Residents living in the homeless encampment under Houston’s 59 overpass got some good news recently when they received a temporary restraining order preventing the city from enforcing its anti-camping ban.
The reprieve did not last long.
Within 48 hours, the residents were forced to leave anyway, as Hurricane Harvey slammed into the region. The hurricane killed 70 people and left a path of destruction in its wake, which included at least 13,500 homes.
“The water was up to five to six feet high in that area,” said Dwight Boykins, city councilor of District D in Houston.
Despite the destruction, those living in the encampment are slowly making their way back, Boykins said. The water has since receded and Boykins estimated that about 30 of the original 70 tents that were in the area have returned. The residents living there are currently being represented by the National Law Center on Homelessness and Poverty in a suit challenging an amendment the city made to its Code of Ordinances banning the use of tents in public spaces, the centre said in a statement.

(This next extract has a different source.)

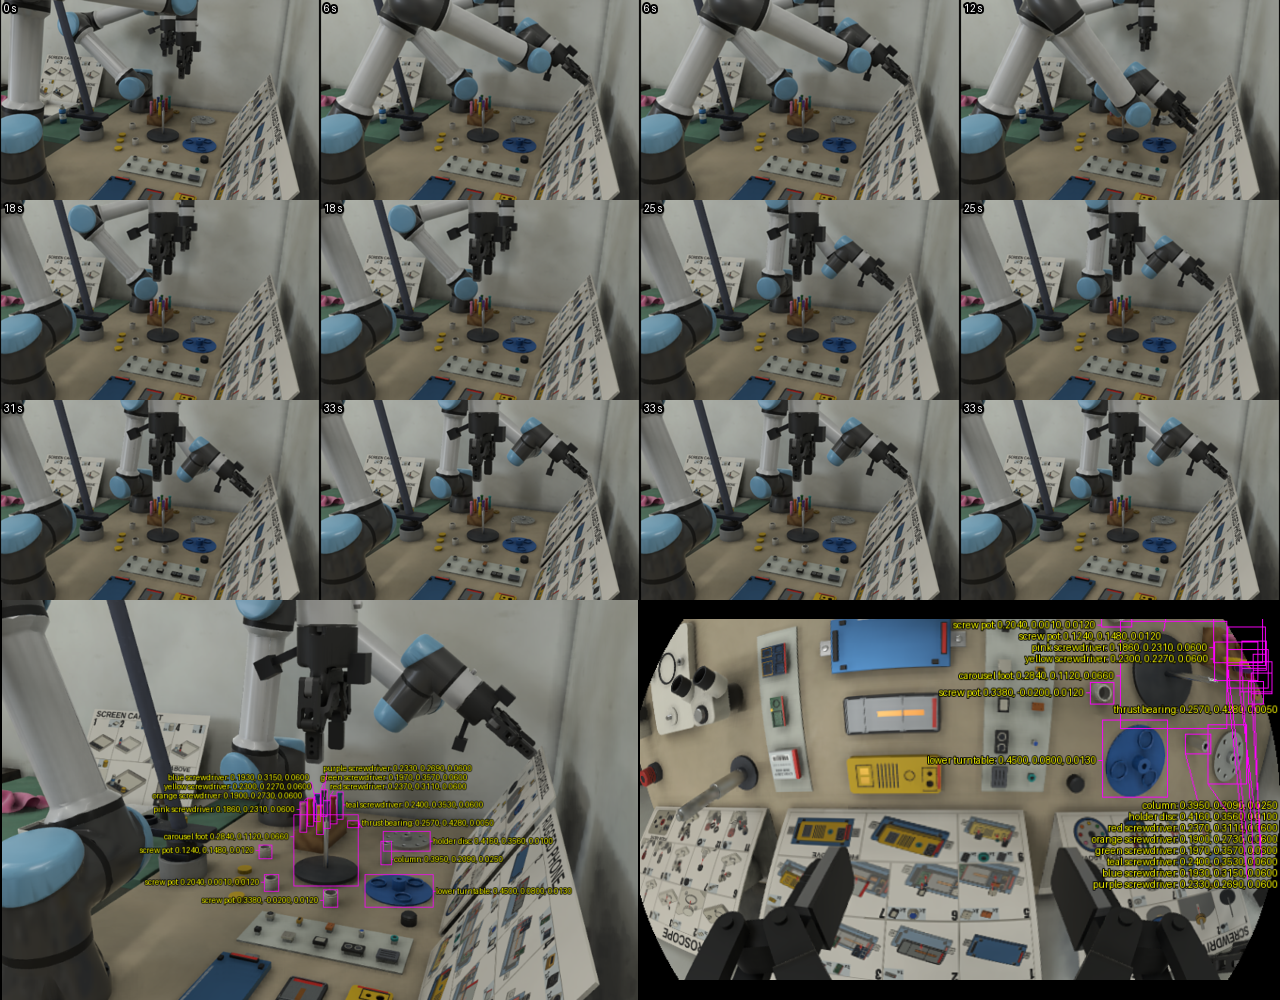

About a week prior to the hurricane, police visited the encampment to issue citations and order those living there to remove their tents. Maria Foscarinis, executive director at the National Law Center on Homelessness & Poverty, said in a statement that those living in the encampment are “simply trying to survive.”
“When shelters are full, people experiencing homelessness have nowhere else to go,” Foscarinis said. “It’s an added cruelty to arrest them for life-sustaining activities such as sleeping.”
Boykins said that he is committed to helping those living in the encampment regardless of how many return. “We have beds available for people to transition,” Boykins said. “This is not an anti-homeless environment.”
Boykins said that the “ultimate goal” of the camping ban is not to make homeless people leave the area but to try and get them help, such as housing solutions and mental health treatment, while acknowledging the situation is complicated.
The city councilor categorised people on the street in Houston as either those who have fallen on hard times, people with mental illnesses, or con artists. “We want to help as many homeless people that want help,” Boykins said. “But these con artists, I don’t have time for [them].”